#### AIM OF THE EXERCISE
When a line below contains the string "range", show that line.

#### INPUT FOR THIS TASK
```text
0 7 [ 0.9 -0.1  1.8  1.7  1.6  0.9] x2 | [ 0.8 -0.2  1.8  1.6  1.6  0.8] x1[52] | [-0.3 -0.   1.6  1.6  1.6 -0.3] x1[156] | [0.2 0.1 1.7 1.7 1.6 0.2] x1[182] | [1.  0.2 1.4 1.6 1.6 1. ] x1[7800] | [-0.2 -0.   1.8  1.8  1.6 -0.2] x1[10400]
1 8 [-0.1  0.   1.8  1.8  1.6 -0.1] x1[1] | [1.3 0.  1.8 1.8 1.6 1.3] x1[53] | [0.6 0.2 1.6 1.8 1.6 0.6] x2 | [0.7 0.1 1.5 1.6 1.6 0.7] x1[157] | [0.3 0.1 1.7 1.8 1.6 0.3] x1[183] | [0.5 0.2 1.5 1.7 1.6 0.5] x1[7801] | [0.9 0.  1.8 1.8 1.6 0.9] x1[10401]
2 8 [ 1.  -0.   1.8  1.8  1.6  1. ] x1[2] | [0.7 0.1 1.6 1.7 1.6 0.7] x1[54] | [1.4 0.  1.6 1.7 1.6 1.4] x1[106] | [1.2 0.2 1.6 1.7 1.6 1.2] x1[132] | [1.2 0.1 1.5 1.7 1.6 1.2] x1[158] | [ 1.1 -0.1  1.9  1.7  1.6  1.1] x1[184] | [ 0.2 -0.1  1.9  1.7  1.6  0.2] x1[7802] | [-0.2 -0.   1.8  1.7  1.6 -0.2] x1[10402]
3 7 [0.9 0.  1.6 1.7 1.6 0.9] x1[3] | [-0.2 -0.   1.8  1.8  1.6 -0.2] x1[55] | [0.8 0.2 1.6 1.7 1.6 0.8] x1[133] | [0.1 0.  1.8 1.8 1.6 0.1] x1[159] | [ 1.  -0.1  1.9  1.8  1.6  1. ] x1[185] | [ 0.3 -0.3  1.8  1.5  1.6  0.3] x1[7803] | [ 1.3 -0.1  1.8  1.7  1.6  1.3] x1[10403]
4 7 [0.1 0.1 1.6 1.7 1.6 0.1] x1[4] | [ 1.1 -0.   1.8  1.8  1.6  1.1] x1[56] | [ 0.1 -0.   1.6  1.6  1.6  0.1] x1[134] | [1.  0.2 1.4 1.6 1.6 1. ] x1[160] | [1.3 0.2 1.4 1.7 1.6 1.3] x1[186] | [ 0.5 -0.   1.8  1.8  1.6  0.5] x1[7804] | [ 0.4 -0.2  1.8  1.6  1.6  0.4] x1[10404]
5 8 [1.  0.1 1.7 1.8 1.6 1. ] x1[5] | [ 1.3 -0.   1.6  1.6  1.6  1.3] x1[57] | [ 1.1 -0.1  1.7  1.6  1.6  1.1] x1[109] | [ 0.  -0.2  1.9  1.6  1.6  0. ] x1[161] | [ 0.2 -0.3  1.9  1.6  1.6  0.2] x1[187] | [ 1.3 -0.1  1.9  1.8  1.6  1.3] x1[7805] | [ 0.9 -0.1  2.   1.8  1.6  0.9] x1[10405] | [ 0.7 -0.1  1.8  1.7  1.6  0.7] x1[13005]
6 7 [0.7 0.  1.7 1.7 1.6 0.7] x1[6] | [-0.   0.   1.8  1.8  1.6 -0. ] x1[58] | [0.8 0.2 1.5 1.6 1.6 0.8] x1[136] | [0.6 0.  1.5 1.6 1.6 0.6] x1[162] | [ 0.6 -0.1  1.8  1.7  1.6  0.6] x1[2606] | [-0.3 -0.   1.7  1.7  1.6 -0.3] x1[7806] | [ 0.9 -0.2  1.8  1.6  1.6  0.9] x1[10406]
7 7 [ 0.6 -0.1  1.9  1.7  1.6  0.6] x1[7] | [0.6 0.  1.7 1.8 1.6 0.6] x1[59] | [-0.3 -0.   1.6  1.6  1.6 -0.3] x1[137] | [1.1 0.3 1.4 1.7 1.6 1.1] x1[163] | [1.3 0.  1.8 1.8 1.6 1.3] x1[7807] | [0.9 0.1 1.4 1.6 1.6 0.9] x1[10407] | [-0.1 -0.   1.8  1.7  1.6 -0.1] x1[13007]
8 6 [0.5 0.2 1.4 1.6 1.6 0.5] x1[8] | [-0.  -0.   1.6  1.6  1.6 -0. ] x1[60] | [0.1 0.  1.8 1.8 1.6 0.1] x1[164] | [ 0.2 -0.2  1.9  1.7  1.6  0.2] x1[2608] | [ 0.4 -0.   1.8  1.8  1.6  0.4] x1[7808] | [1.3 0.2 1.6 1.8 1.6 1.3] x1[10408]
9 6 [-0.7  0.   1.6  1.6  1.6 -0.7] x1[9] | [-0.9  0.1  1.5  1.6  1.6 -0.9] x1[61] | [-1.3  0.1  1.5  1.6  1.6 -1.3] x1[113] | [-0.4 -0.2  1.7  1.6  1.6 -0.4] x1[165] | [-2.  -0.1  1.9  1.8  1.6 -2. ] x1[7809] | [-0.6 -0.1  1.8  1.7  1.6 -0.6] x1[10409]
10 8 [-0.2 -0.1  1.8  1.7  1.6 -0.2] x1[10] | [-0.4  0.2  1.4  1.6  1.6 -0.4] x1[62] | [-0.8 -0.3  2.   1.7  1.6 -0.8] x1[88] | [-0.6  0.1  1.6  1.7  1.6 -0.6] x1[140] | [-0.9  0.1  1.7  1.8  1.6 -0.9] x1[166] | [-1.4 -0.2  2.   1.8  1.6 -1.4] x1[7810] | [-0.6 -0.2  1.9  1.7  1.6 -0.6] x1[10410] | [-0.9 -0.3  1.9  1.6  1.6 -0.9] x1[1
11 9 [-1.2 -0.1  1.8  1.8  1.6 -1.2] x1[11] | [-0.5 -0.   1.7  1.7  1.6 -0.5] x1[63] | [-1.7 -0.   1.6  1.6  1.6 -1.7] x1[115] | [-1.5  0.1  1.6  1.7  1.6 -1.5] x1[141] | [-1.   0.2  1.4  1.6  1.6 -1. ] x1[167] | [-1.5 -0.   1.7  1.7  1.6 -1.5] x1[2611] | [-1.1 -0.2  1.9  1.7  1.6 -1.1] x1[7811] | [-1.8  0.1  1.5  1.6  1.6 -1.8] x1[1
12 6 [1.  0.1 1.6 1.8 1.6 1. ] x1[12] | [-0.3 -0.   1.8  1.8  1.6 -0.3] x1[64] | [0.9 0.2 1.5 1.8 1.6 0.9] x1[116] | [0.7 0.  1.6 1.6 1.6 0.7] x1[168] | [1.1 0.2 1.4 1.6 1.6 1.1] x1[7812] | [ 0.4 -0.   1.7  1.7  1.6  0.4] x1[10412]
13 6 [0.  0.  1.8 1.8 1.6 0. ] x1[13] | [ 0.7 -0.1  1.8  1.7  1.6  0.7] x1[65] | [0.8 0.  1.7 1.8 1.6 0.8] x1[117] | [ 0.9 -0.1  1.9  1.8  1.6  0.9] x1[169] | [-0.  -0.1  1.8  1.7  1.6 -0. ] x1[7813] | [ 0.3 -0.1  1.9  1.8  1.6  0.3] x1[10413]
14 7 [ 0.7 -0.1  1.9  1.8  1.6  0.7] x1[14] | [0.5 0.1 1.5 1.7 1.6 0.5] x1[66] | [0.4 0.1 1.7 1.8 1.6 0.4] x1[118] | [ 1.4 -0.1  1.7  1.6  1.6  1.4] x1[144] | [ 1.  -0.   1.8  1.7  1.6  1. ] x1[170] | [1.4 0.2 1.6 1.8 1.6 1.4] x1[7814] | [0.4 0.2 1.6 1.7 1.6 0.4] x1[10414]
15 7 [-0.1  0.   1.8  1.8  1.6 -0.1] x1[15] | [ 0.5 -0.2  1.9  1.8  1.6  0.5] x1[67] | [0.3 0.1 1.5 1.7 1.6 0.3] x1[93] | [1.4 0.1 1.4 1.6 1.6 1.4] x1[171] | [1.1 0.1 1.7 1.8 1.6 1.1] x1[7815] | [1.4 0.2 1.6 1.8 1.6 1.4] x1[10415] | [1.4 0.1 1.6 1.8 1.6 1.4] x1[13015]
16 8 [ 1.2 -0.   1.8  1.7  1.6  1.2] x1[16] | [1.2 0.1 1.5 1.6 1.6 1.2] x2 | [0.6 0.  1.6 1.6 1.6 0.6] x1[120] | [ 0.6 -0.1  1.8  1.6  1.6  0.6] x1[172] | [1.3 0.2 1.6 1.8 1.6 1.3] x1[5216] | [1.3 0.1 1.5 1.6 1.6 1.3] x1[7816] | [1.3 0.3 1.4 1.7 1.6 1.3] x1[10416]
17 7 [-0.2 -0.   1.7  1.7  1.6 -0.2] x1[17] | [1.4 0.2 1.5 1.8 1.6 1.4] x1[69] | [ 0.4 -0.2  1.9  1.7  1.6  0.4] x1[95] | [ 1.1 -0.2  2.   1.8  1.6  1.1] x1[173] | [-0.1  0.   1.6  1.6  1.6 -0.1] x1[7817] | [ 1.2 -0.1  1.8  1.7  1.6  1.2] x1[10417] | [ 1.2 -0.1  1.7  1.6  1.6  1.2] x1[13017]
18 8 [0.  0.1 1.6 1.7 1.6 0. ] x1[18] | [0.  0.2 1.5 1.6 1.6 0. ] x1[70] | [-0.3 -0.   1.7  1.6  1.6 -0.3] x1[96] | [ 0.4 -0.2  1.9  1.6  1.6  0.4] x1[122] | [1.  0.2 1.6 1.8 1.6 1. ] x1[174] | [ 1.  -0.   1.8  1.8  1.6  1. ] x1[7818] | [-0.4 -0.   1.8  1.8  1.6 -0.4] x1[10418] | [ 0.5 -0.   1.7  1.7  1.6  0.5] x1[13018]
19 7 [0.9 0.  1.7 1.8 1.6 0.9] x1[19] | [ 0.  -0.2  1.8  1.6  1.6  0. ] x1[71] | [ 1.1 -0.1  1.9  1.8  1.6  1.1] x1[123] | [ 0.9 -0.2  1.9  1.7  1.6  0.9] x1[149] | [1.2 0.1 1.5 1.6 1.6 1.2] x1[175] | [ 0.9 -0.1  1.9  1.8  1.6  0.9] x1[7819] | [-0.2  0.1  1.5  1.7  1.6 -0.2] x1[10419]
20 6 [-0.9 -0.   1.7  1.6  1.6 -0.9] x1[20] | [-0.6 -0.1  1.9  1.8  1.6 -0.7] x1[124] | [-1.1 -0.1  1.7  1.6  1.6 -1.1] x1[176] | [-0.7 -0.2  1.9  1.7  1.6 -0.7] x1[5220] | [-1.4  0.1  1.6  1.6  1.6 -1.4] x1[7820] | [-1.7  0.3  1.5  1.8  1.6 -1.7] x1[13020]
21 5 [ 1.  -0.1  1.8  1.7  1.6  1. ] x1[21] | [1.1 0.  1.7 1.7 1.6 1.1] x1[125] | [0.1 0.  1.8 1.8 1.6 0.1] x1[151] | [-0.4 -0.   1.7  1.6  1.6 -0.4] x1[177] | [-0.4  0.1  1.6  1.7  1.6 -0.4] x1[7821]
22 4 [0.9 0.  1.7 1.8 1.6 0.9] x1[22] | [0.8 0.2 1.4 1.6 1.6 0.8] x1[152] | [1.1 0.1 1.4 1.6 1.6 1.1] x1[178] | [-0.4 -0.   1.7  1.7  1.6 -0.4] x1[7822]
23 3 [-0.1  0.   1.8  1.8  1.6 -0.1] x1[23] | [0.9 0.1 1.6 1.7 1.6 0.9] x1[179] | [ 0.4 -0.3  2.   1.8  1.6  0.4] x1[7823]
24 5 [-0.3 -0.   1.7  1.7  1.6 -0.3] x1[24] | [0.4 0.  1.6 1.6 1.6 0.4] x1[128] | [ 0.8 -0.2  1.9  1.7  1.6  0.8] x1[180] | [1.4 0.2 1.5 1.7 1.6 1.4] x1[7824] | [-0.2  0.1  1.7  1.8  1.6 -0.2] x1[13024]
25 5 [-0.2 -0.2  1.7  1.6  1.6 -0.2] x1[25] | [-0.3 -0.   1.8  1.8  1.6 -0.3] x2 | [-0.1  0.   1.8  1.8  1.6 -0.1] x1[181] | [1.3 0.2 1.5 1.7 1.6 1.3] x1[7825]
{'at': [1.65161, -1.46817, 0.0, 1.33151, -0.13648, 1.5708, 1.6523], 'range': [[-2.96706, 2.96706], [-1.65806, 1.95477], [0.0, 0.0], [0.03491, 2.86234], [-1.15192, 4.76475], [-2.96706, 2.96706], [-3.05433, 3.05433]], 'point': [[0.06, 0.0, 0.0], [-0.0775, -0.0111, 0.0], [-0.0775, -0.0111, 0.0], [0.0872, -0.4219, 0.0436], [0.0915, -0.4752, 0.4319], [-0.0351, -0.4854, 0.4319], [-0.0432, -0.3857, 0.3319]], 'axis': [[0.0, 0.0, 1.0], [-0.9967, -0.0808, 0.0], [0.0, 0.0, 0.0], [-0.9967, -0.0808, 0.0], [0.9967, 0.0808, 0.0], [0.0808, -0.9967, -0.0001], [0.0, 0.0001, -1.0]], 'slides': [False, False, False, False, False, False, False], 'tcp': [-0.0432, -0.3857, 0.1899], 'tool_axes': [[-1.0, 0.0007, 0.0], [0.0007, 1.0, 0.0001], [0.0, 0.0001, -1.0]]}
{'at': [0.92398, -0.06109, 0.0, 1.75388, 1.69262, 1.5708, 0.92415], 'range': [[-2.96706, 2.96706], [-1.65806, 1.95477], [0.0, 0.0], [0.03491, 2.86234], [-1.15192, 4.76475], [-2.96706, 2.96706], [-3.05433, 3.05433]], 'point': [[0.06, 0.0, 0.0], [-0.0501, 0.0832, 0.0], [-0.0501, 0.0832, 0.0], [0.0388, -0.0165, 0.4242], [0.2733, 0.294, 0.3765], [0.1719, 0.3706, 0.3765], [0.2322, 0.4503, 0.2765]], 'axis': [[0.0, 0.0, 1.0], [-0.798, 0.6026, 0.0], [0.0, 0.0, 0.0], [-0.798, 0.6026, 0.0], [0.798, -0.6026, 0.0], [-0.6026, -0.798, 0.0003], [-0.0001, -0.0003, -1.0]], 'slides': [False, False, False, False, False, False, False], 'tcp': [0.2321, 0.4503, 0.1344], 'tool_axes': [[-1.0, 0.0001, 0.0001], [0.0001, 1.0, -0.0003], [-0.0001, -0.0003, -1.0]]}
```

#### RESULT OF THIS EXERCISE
{'at': [1.65161, -1.46817, 0.0, 1.33151, -0.13648, 1.5708, 1.6523], 'range': [[-2.96706, 2.96706], [-1.65806, 1.95477], [0.0, 0.0], [0.03491, 2.86234], [-1.15192, 4.76475], [-2.96706, 2.96706], [-3.05433, 3.05433]], 'point': [[0.06, 0.0, 0.0], [-0.0775, -0.0111, 0.0], [-0.0775, -0.0111, 0.0], [0.0872, -0.4219, 0.0436], [0.0915, -0.4752, 0.4319], [-0.0351, -0.4854, 0.4319], [-0.0432, -0.3857, 0.3319]], 'axis': [[0.0, 0.0, 1.0], [-0.9967, -0.0808, 0.0], [0.0, 0.0, 0.0], [-0.9967, -0.0808, 0.0], [0.9967, 0.0808, 0.0], [0.0808, -0.9967, -0.0001], [0.0, 0.0001, -1.0]], 'slides': [False, False, False, False, False, False, False], 'tcp': [-0.0432, -0.3857, 0.1899], 'tool_axes': [[-1.0, 0.0007, 0.0], [0.0007, 1.0, 0.0001], [0.0, 0.0001, -1.0]]}
{'at': [0.92398, -0.06109, 0.0, 1.75388, 1.69262, 1.5708, 0.92415], 'range': [[-2.96706, 2.96706], [-1.65806, 1.95477], [0.0, 0.0], [0.03491, 2.86234], [-1.15192, 4.76475], [-2.96706, 2.96706], [-3.05433, 3.05433]], 'point': [[0.06, 0.0, 0.0], [-0.0501, 0.0832, 0.0], [-0.0501, 0.0832, 0.0], [0.0388, -0.0165, 0.4242], [0.2733, 0.294, 0.3765], [0.1719, 0.3706, 0.3765], [0.2322, 0.4503, 0.2765]], 'axis': [[0.0, 0.0, 1.0], [-0.798, 0.6026, 0.0], [0.0, 0.0, 0.0], [-0.798, 0.6026, 0.0], [0.798, -0.6026, 0.0], [-0.6026, -0.798, 0.0003], [-0.0001, -0.0003, -1.0]], 'slides': [False, False, False, False, False, False, False], 'tcp': [0.2321, 0.4503, 0.1344], 'tool_axes': [[-1.0, 0.0001, 0.0001], [0.0001, 1.0, -0.0003], [-0.0001, -0.0003, -1.0]]}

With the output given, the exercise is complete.